319. In the reaction \(\mathrm{N_2}+3\mathrm{H_2}\rightarrow2\mathrm{NH_3}\), how many moles of \(\mathrm{NH_3}\) are formed from \(4.0\,mol\) of \(\mathrm{N_2}\) when hydrogen is in excess?
ⓐ. \(2.0\,mol\)
ⓑ. \(4.0\,mol\)
ⓒ. \(8.0\,mol\)
ⓓ. \(12.0\,mol\)
Correct Answer: \(8.0\,mol\)
Explanation: \( \textbf{Balanced equation:} \) \(\mathrm{N_2}+3\mathrm{H_2}\rightarrow2\mathrm{NH_3}\).
\( \textbf{Given amount:} \) \(4.0\,mol\) of \(\mathrm{N_2}\).
\( \textbf{Condition:} \) hydrogen is in excess, so \(\mathrm{N_2}\) controls product formation.
\( \textbf{Mole ratio:} \)
\[
1\,mol\ \mathrm{N_2}\rightarrow2\,mol\ \mathrm{NH_3}
\]
\( \textbf{Apply the ratio:} \)
\[
4.0\,mol\ \mathrm{N_2}\times\frac{2\,mol\ \mathrm{NH_3}}{1\,mol\ \mathrm{N_2}}
\]
\( \textbf{Calculation:} \)
\[
n_{\mathrm{NH_3}}=8.0\,mol
\]
\( \textbf{Final answer:} \) \(8.0\,mol\) of \(\mathrm{NH_3}\) is formed.
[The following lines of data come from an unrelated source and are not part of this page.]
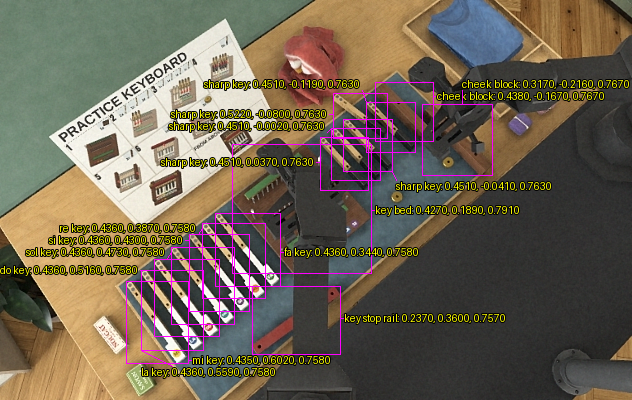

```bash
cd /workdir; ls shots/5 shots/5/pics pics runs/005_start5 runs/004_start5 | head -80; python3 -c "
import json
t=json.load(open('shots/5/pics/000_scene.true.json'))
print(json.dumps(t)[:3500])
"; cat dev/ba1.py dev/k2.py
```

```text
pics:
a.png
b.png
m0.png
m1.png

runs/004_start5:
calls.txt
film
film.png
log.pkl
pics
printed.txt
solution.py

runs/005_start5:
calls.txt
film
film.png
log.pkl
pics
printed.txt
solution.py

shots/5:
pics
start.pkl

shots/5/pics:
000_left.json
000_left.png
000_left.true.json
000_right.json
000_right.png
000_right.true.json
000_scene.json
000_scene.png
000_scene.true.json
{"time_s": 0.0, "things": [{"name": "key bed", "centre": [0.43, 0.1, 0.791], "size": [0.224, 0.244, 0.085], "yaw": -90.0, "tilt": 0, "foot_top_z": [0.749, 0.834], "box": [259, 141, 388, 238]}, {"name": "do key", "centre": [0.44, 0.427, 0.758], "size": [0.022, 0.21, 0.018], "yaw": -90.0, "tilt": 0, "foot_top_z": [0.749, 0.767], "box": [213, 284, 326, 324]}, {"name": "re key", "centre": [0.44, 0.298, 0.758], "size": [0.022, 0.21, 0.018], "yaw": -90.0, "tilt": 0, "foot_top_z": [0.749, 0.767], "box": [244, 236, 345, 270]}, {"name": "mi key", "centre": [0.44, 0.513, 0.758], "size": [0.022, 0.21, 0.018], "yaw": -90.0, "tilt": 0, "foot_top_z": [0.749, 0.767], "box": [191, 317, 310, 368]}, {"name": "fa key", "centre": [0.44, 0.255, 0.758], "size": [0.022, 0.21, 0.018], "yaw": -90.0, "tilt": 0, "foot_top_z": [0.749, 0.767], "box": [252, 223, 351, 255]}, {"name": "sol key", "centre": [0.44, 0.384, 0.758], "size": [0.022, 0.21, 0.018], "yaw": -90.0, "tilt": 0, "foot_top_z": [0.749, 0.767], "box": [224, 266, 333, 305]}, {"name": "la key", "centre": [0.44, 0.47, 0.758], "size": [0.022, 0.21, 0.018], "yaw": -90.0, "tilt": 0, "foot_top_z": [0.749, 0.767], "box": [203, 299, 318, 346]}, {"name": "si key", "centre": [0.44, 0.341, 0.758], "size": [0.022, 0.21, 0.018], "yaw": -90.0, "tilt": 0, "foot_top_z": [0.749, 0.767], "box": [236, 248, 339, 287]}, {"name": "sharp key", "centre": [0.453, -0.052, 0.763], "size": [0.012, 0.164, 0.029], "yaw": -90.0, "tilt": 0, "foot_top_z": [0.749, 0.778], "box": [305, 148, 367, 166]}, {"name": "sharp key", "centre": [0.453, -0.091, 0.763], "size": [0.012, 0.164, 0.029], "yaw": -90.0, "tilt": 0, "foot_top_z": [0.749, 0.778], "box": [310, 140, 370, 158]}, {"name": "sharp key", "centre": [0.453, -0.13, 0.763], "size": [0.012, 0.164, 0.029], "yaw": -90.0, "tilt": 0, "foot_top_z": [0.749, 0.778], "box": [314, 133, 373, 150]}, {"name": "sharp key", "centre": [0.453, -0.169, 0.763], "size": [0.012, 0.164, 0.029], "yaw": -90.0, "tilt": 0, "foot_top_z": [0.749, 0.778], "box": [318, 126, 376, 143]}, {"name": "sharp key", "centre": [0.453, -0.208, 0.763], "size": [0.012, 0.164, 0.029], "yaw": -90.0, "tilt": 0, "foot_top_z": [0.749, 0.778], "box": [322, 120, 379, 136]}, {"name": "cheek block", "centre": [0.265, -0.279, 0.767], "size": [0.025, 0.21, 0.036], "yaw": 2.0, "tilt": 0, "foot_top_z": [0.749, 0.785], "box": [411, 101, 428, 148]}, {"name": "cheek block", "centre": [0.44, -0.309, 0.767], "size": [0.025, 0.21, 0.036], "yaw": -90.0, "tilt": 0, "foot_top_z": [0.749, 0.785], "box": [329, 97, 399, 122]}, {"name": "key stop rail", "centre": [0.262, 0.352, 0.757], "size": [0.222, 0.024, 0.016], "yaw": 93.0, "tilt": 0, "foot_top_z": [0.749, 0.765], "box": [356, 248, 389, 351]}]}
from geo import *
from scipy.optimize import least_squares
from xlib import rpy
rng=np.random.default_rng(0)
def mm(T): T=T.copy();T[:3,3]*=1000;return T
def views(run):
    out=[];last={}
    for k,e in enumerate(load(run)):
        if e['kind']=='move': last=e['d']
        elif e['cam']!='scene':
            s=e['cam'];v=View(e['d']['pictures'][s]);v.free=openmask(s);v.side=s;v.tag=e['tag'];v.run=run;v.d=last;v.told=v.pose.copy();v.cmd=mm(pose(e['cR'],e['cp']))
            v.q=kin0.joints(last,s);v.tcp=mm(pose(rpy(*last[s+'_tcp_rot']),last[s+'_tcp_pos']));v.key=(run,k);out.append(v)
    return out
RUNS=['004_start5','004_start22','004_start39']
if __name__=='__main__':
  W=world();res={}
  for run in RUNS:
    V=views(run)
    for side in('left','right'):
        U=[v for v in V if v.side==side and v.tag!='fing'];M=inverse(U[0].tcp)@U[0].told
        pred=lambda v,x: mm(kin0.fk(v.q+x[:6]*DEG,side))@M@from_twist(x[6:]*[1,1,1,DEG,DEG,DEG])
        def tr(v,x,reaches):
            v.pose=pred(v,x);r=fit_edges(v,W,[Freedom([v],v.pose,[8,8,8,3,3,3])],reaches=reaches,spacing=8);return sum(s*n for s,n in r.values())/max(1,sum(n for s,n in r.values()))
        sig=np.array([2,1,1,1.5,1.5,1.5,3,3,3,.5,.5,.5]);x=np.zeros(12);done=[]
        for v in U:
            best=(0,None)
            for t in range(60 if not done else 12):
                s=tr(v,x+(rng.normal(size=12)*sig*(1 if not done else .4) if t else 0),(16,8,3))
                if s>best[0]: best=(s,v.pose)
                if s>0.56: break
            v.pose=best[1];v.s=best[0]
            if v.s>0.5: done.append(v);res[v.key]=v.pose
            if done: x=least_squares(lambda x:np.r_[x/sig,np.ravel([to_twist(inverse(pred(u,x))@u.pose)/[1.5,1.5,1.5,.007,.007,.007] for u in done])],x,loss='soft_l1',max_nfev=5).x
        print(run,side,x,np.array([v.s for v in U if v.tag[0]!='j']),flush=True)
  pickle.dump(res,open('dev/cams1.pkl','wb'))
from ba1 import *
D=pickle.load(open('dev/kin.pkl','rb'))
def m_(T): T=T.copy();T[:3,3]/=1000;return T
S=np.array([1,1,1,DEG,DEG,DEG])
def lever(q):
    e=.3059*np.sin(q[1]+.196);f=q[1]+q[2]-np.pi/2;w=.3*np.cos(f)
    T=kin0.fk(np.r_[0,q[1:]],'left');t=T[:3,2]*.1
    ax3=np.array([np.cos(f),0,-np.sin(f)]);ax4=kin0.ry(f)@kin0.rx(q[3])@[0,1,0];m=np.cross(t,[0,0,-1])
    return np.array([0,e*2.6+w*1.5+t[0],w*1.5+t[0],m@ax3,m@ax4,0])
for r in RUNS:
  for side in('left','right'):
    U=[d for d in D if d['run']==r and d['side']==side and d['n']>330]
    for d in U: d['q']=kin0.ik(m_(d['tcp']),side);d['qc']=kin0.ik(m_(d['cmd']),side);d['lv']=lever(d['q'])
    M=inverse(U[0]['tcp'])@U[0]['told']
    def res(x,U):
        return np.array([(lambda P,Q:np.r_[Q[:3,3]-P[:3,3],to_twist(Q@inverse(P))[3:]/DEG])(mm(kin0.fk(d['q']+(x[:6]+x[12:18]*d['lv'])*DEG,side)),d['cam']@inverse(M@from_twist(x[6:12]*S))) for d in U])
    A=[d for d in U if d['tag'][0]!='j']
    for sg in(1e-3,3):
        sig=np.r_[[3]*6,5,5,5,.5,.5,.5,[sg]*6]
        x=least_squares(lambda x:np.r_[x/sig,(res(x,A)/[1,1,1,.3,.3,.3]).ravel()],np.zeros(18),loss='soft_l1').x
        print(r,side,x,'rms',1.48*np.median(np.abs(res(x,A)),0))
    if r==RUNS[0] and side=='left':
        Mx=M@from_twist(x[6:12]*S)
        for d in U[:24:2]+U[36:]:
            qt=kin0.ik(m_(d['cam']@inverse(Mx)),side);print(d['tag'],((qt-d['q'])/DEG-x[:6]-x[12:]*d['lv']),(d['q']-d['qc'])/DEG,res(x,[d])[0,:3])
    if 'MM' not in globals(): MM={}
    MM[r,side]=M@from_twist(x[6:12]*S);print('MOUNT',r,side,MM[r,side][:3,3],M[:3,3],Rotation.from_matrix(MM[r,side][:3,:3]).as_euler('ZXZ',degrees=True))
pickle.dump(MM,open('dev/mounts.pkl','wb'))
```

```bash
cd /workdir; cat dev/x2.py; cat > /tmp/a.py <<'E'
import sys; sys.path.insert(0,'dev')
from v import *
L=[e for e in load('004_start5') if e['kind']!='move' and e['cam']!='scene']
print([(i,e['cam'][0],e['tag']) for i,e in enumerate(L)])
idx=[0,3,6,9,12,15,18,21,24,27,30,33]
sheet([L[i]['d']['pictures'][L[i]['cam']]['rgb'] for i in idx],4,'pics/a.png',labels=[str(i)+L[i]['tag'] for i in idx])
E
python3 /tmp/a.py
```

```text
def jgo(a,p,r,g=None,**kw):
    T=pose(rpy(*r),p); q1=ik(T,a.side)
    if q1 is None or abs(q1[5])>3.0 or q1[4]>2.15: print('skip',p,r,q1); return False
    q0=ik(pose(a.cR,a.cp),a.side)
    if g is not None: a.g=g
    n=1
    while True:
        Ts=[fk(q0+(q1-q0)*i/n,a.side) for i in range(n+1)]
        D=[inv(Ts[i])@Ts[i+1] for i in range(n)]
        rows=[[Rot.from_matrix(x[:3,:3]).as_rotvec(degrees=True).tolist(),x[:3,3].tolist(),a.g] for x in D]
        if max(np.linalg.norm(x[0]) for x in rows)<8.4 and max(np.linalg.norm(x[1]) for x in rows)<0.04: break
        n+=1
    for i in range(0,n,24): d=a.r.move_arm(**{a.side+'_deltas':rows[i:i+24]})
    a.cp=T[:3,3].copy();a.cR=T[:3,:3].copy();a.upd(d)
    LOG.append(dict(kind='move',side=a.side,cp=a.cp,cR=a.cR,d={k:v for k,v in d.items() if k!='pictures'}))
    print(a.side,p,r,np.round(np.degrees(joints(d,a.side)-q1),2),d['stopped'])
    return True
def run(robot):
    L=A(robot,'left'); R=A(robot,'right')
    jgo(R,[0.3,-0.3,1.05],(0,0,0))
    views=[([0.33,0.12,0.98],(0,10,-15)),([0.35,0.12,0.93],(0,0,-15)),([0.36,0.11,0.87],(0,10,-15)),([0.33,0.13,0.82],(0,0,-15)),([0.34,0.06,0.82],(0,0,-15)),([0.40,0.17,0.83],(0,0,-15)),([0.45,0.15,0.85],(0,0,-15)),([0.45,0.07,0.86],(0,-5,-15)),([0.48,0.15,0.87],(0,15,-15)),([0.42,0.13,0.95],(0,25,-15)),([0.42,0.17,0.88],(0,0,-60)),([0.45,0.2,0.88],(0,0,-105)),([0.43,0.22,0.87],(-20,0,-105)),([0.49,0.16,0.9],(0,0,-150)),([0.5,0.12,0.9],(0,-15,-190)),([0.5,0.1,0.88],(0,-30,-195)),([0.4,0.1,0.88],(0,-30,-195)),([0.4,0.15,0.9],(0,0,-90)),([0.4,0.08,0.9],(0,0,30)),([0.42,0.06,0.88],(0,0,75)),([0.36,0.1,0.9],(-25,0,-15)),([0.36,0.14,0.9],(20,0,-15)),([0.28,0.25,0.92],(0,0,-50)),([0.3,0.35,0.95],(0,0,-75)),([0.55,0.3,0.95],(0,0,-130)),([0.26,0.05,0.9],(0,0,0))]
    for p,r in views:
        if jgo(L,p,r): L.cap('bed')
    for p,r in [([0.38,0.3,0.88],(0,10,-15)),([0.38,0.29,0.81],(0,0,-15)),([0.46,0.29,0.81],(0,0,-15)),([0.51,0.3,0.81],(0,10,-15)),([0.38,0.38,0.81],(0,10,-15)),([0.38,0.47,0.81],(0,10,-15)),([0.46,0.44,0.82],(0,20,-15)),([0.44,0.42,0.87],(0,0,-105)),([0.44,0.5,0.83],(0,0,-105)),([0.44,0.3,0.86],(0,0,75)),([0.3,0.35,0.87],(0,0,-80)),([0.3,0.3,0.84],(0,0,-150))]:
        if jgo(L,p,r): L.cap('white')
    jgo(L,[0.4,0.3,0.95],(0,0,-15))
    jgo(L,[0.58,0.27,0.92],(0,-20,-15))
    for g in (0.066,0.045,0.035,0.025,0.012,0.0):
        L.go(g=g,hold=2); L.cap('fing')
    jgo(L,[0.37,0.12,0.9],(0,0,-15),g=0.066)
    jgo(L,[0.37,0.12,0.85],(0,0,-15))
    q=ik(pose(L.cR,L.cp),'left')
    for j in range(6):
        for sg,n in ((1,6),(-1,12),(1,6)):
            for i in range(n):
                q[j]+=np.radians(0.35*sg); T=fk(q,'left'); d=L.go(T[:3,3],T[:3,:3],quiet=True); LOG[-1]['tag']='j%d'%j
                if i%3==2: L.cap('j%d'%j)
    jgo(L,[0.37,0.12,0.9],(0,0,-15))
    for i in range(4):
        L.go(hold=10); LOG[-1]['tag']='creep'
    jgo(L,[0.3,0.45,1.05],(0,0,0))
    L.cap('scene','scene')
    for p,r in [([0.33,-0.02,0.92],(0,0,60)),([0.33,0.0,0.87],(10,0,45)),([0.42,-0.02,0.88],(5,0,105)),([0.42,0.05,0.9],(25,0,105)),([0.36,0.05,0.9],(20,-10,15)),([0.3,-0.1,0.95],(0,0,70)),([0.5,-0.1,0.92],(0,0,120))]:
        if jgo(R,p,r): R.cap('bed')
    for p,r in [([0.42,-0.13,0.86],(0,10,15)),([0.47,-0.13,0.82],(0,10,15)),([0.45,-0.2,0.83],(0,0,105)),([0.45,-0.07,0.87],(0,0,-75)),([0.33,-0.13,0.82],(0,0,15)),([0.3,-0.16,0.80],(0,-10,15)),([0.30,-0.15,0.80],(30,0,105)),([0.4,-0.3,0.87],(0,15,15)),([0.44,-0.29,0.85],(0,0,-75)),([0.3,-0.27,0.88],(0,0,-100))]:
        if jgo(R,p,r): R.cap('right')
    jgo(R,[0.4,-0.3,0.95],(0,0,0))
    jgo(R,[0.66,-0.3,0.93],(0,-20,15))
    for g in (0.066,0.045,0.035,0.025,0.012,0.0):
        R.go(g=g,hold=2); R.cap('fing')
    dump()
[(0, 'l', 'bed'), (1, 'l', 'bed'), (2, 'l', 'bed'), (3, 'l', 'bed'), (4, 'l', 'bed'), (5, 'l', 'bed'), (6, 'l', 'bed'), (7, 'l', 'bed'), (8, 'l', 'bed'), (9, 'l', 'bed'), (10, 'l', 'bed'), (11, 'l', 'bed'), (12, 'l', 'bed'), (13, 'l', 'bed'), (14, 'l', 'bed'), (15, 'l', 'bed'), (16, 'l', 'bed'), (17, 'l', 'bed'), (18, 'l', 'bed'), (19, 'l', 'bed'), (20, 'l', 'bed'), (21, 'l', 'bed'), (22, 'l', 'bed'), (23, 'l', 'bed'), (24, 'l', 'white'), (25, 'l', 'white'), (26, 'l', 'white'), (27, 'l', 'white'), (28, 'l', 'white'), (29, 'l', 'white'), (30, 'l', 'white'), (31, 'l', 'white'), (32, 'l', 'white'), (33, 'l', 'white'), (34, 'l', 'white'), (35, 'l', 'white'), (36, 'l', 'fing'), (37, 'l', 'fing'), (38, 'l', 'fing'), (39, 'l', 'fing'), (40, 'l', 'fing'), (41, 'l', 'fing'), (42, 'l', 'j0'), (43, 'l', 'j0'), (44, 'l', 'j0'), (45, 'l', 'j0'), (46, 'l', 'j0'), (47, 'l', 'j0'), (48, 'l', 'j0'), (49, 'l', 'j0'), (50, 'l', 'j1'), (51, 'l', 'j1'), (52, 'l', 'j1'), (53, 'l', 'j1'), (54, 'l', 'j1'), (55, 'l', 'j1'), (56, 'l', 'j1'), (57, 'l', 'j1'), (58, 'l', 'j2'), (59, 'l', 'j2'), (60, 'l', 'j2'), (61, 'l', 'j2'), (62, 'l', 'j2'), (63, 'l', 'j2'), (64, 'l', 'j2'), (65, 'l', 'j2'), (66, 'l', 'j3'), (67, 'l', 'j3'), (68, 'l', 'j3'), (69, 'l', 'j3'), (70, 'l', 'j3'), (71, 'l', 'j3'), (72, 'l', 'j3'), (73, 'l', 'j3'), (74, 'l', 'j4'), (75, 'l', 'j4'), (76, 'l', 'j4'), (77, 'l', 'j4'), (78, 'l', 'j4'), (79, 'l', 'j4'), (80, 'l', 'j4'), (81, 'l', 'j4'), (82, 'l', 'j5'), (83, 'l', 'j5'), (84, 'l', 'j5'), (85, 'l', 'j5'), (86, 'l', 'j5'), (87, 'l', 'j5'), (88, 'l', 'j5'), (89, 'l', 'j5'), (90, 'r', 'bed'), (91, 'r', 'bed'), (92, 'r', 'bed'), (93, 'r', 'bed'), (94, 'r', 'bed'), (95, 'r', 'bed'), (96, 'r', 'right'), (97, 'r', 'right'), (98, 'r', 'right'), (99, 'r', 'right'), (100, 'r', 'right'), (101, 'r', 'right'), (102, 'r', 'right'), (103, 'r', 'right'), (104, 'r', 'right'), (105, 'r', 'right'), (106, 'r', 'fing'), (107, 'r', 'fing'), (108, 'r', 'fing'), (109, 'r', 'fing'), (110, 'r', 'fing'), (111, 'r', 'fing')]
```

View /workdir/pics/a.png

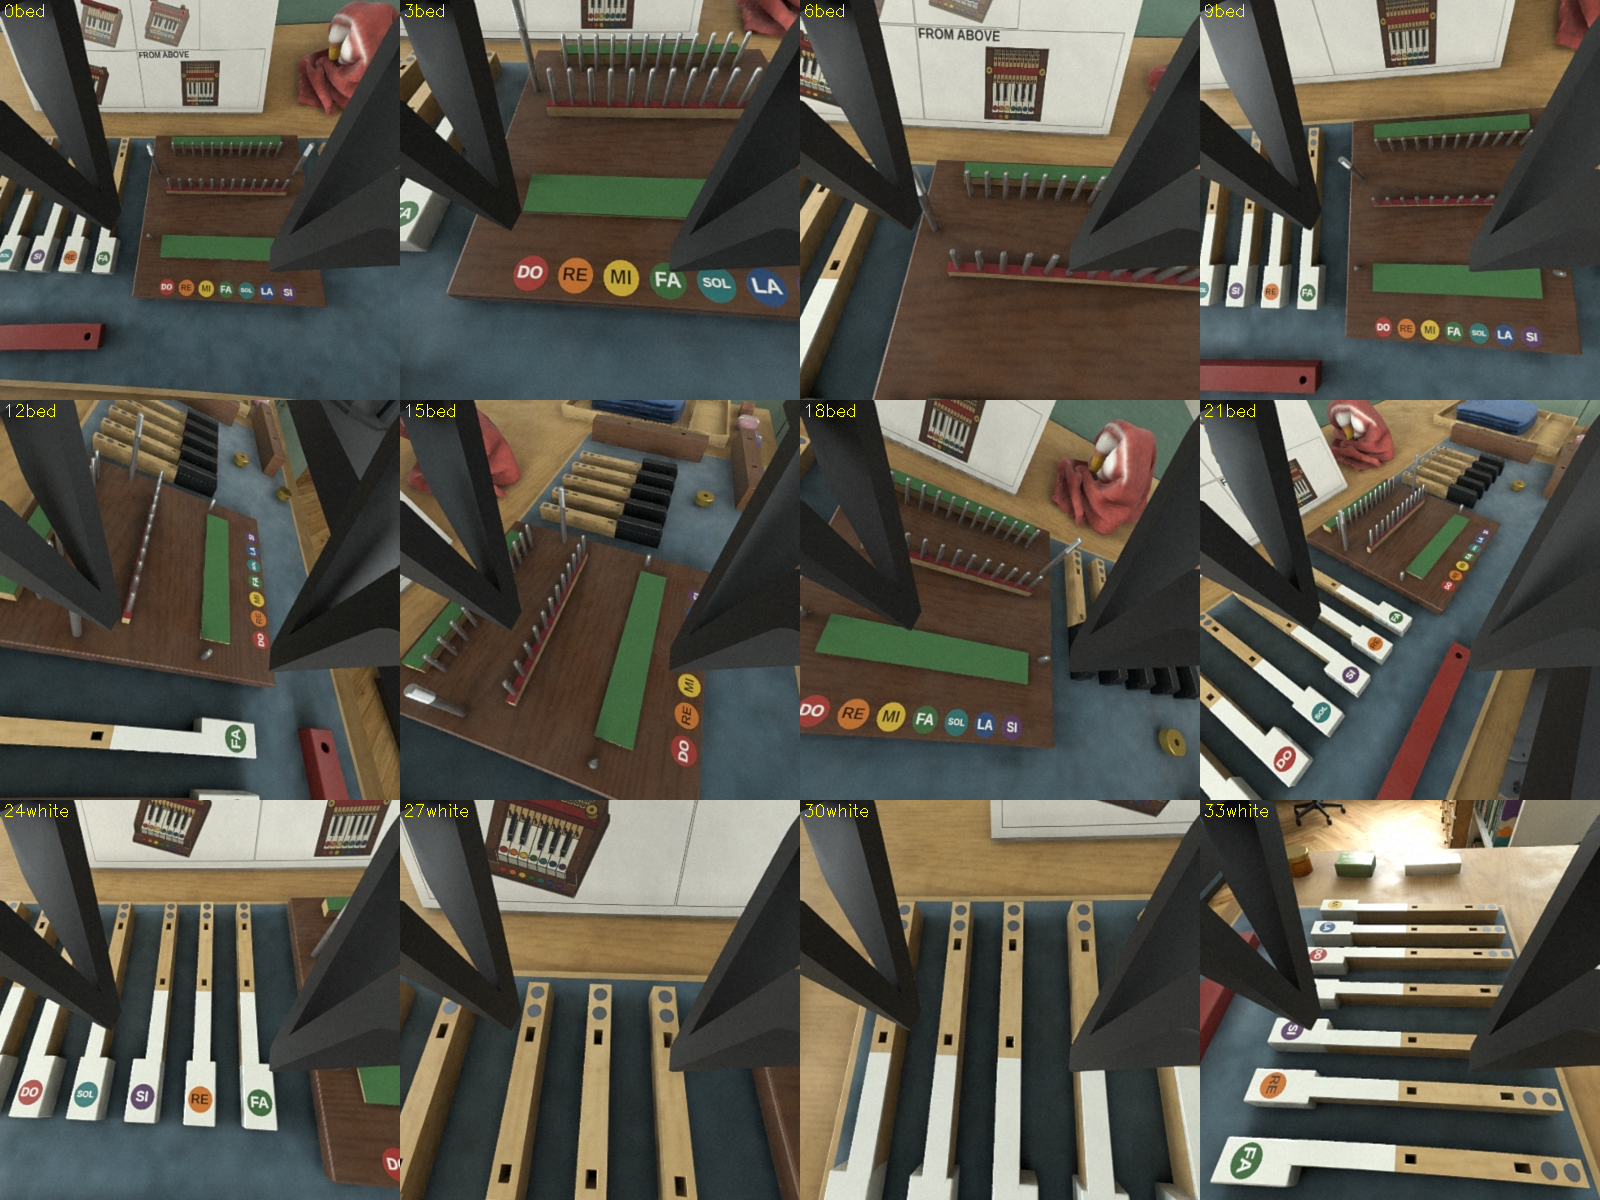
The coefficient \(2\) for \(\mathrm{NH_3}\) must be compared with the coefficient \(1\) for \(\mathrm{N_2}\).
320. For the reaction \(2\mathrm{H_2}+\mathrm{O_2}\rightarrow2\mathrm{H_2O}\), the amount of \(\mathrm{O_2}\) needed to react exactly with \(5.0\,mol\) of \(\mathrm{H_2}\) is:
ⓐ. \(5.0\,mol\)
ⓑ. \(7.5\,mol\)
ⓒ. \(10.0\,mol\)
ⓓ. \(2.5\,mol\)
Correct Answer: \(2.5\,mol\)
Explanation: \( \textbf{Balanced equation:} \) \(2\mathrm{H_2}+\mathrm{O_2}\rightarrow2\mathrm{H_2O}\).
\( \textbf{Given amount:} \) \(5.0\,mol\) of \(\mathrm{H_2}\).
\( \textbf{Required quantity:} \) moles of \(\mathrm{O_2}\).
\( \textbf{Mole ratio from equation:} \)
\[
2\,mol\ \mathrm{H_2}:1\,mol\ \mathrm{O_2}
\]
\( \textbf{Set up conversion:} \)
\[
5.0\,mol\ \mathrm{H_2}\times\frac{1\,mol\ \mathrm{O_2}}{2\,mol\ \mathrm{H_2}}
\]
\( \textbf{Calculation:} \)
\[
n_{\mathrm{O_2}}=2.5\,mol
\]
\( \textbf{Final answer:} \) \(2.5\,mol\) of \(\mathrm{O_2}\) is required.
The oxygen coefficient is half the hydrogen coefficient, so oxygen moles are half the hydrogen moles for exact reaction.